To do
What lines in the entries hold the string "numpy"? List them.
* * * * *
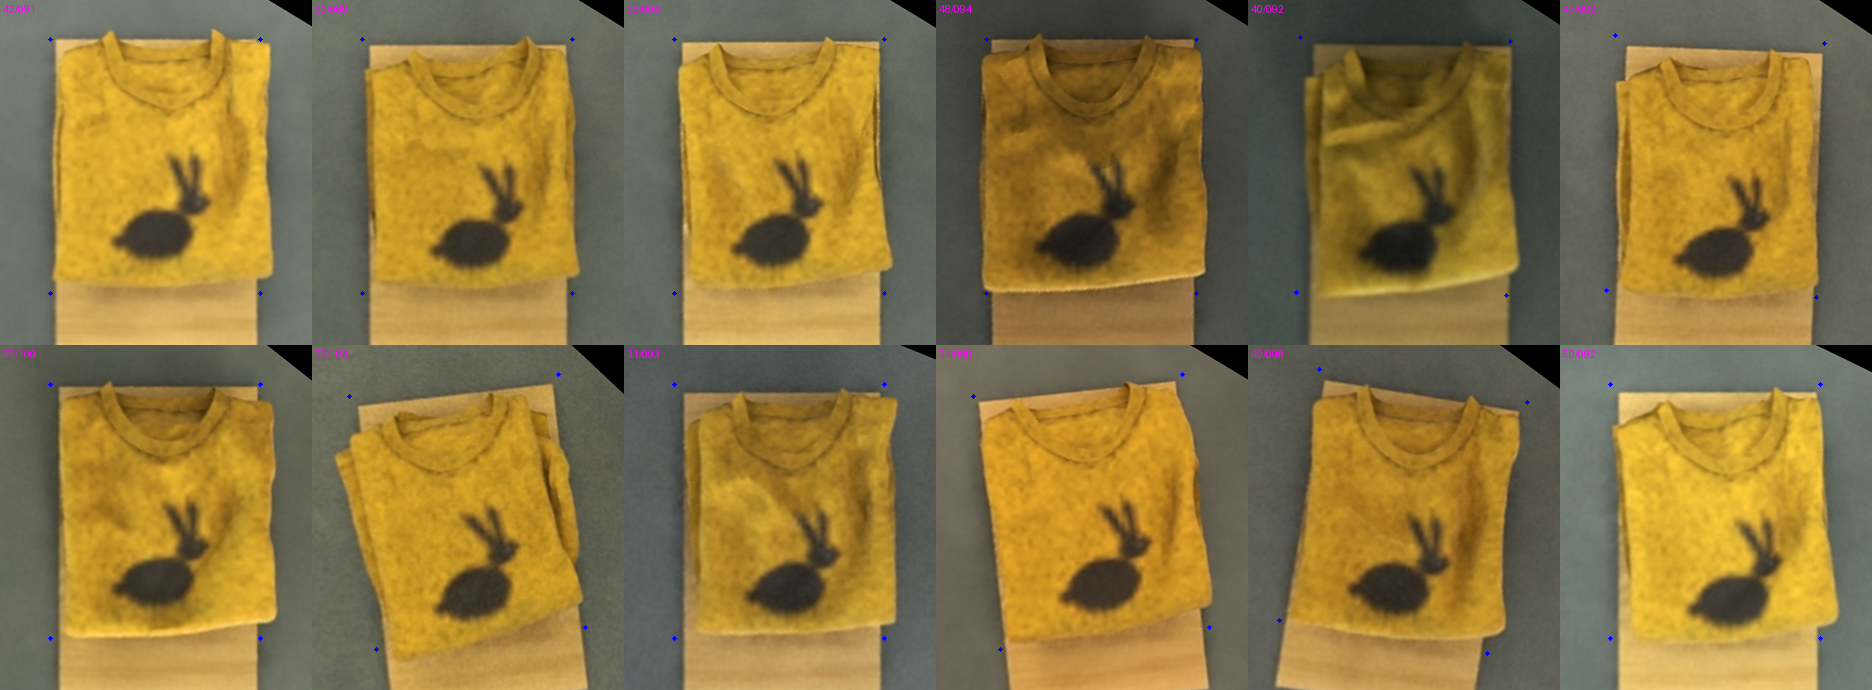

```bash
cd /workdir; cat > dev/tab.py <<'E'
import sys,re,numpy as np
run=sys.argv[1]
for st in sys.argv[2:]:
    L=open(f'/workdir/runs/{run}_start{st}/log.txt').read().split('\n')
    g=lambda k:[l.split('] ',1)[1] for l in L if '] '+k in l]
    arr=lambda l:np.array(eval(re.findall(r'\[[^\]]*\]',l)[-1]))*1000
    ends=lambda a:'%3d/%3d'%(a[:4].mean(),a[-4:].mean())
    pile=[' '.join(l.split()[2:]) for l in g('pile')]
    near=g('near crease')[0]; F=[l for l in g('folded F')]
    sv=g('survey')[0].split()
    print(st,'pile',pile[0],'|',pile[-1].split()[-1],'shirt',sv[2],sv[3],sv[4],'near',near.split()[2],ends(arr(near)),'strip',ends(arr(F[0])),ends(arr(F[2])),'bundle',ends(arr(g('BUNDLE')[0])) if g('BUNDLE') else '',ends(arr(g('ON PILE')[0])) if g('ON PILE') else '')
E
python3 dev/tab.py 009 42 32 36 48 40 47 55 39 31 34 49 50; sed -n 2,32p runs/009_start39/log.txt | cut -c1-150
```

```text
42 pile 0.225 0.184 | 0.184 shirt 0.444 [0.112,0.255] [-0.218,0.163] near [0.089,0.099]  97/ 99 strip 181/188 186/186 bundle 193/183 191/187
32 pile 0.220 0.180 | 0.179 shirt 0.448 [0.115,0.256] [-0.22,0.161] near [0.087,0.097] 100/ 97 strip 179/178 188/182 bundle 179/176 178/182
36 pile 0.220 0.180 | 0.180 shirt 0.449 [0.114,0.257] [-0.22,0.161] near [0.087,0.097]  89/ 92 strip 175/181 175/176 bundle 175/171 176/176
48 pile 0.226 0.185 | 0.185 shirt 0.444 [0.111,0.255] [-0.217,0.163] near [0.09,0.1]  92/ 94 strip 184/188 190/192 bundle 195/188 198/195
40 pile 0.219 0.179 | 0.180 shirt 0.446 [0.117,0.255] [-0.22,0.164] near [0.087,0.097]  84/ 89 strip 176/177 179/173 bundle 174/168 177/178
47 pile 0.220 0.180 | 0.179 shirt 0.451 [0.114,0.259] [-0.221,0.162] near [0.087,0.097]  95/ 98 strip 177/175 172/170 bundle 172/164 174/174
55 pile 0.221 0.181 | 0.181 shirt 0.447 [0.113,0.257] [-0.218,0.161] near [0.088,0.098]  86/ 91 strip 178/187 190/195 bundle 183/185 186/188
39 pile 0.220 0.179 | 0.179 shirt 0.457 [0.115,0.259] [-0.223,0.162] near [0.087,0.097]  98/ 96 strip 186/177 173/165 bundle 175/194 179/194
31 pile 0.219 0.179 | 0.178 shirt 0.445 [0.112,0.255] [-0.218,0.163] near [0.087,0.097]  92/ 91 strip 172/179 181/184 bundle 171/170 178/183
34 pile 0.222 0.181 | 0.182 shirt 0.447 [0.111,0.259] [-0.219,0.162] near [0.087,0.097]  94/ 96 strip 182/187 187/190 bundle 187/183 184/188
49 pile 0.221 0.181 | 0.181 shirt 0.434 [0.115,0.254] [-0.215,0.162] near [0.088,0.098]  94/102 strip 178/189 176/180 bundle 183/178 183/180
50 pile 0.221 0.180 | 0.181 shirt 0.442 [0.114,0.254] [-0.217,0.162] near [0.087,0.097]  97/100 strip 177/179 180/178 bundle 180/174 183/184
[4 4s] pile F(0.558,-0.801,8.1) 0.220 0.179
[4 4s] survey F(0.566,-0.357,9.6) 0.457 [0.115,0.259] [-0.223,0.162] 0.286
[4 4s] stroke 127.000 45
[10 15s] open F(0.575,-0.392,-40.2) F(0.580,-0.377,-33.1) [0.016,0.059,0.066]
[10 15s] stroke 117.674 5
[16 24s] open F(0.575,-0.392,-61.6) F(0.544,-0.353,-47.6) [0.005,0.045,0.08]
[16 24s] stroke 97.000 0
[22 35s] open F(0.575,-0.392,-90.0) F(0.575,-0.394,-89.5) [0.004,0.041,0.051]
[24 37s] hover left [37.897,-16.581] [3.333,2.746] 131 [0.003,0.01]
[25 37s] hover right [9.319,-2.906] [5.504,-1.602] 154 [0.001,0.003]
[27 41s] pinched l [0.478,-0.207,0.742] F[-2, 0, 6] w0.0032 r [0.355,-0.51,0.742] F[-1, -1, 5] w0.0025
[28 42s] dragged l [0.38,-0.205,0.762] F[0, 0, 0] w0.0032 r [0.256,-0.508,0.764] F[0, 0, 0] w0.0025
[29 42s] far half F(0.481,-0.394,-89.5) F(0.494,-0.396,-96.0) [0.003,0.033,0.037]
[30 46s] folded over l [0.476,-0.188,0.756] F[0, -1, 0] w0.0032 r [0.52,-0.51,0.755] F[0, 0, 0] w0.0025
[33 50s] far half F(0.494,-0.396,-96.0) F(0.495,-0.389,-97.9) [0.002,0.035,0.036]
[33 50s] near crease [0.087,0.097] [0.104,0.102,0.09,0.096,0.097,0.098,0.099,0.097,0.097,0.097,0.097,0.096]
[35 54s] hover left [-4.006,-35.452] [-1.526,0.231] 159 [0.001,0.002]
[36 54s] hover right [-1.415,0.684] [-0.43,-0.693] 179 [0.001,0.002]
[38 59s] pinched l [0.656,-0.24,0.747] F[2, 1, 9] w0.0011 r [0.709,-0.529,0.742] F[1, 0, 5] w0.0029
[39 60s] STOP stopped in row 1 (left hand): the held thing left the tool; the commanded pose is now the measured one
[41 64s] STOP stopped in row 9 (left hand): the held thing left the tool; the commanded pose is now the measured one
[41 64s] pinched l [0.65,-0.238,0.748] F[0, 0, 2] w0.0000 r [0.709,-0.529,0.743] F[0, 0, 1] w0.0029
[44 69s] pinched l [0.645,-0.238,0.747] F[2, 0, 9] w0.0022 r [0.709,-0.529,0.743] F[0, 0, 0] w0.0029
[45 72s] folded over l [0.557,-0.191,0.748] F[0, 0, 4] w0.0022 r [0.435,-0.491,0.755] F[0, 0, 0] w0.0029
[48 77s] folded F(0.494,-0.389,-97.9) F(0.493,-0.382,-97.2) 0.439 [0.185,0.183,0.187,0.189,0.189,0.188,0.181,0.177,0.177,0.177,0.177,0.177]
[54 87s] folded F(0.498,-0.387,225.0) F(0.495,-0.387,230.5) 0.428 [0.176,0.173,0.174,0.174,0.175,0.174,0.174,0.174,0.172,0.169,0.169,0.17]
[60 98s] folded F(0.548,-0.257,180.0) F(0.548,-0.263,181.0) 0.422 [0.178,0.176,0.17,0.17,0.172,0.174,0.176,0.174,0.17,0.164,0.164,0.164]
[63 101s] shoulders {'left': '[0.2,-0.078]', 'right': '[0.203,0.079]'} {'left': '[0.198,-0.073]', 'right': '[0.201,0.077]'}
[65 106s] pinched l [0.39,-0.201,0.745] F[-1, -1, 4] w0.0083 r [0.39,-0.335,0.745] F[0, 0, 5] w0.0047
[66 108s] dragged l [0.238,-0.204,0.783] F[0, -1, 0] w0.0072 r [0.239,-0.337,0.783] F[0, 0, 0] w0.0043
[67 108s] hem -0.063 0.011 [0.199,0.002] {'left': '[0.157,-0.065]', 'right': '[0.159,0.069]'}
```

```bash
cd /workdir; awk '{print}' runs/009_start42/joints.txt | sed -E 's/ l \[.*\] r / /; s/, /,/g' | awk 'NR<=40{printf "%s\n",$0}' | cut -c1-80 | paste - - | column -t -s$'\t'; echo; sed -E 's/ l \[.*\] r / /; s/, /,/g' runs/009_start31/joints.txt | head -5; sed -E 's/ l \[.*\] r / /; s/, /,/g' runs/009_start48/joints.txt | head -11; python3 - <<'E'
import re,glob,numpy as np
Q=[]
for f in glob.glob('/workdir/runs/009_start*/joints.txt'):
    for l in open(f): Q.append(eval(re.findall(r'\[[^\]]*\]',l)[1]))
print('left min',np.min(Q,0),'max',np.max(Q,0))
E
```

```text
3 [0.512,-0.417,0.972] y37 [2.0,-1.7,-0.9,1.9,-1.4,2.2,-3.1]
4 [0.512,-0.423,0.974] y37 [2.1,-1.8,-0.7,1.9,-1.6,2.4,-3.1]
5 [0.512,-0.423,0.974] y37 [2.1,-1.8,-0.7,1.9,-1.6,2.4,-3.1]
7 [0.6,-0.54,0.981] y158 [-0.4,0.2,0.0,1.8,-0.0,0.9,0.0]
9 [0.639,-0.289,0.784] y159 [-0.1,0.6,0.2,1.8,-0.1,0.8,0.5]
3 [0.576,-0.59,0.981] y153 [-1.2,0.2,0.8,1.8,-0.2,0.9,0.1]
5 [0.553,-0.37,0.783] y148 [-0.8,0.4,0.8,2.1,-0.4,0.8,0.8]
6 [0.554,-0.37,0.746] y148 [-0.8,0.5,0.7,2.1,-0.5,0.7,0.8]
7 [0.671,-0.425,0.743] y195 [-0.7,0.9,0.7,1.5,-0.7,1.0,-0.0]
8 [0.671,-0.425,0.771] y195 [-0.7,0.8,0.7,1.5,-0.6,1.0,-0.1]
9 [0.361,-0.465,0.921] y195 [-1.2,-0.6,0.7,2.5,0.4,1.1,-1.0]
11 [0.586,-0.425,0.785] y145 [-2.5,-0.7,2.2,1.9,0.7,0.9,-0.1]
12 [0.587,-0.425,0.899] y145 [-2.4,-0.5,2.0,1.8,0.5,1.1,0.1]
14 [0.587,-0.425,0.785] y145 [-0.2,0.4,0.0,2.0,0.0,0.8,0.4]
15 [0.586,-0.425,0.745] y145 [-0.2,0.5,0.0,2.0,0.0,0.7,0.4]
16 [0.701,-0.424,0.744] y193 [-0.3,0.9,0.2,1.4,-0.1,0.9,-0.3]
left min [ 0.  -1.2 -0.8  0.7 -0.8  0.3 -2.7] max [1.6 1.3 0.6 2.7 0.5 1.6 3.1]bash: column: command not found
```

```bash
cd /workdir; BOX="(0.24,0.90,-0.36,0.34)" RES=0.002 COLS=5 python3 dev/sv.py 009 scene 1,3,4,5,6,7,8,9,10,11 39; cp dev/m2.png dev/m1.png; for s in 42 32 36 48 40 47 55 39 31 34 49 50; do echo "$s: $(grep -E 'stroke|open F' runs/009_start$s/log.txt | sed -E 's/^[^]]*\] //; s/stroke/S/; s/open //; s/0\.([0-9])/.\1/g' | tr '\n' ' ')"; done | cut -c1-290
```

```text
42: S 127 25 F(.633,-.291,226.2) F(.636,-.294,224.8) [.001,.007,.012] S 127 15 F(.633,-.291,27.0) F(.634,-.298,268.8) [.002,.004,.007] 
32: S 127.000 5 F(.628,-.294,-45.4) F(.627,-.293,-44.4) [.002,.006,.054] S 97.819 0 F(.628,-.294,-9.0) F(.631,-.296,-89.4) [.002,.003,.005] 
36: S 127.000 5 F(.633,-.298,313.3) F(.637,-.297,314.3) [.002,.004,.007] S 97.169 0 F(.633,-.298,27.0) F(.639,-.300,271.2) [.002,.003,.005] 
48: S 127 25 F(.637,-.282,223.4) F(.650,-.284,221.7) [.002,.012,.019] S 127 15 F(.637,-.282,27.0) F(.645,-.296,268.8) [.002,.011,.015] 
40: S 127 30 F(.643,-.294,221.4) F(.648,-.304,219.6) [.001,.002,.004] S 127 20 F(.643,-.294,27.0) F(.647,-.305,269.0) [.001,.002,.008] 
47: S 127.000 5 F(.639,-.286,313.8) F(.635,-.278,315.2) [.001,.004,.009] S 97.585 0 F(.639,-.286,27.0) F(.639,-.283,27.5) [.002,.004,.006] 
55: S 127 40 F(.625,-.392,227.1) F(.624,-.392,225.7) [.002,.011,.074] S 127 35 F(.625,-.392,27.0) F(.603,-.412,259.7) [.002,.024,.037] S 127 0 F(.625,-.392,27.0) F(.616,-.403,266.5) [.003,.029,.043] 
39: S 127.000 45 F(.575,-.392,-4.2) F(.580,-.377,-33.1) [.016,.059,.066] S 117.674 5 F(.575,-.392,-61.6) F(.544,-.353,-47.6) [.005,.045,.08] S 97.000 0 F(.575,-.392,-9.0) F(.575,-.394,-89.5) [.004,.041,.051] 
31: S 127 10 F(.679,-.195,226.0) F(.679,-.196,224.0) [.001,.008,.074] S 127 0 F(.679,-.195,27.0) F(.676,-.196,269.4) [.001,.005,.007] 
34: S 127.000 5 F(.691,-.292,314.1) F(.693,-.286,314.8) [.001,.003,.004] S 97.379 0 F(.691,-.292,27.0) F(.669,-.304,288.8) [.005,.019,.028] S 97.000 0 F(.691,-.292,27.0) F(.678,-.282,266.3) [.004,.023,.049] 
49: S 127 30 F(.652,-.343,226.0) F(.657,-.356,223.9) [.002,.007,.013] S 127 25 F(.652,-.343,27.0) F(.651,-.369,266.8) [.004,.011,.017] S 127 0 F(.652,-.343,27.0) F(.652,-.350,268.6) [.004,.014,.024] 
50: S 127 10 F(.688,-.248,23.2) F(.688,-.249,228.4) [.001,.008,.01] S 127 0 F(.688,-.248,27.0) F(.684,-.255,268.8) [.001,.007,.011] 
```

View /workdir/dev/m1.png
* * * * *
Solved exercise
import sys,re,numpy as np
import re,glob,numpy as np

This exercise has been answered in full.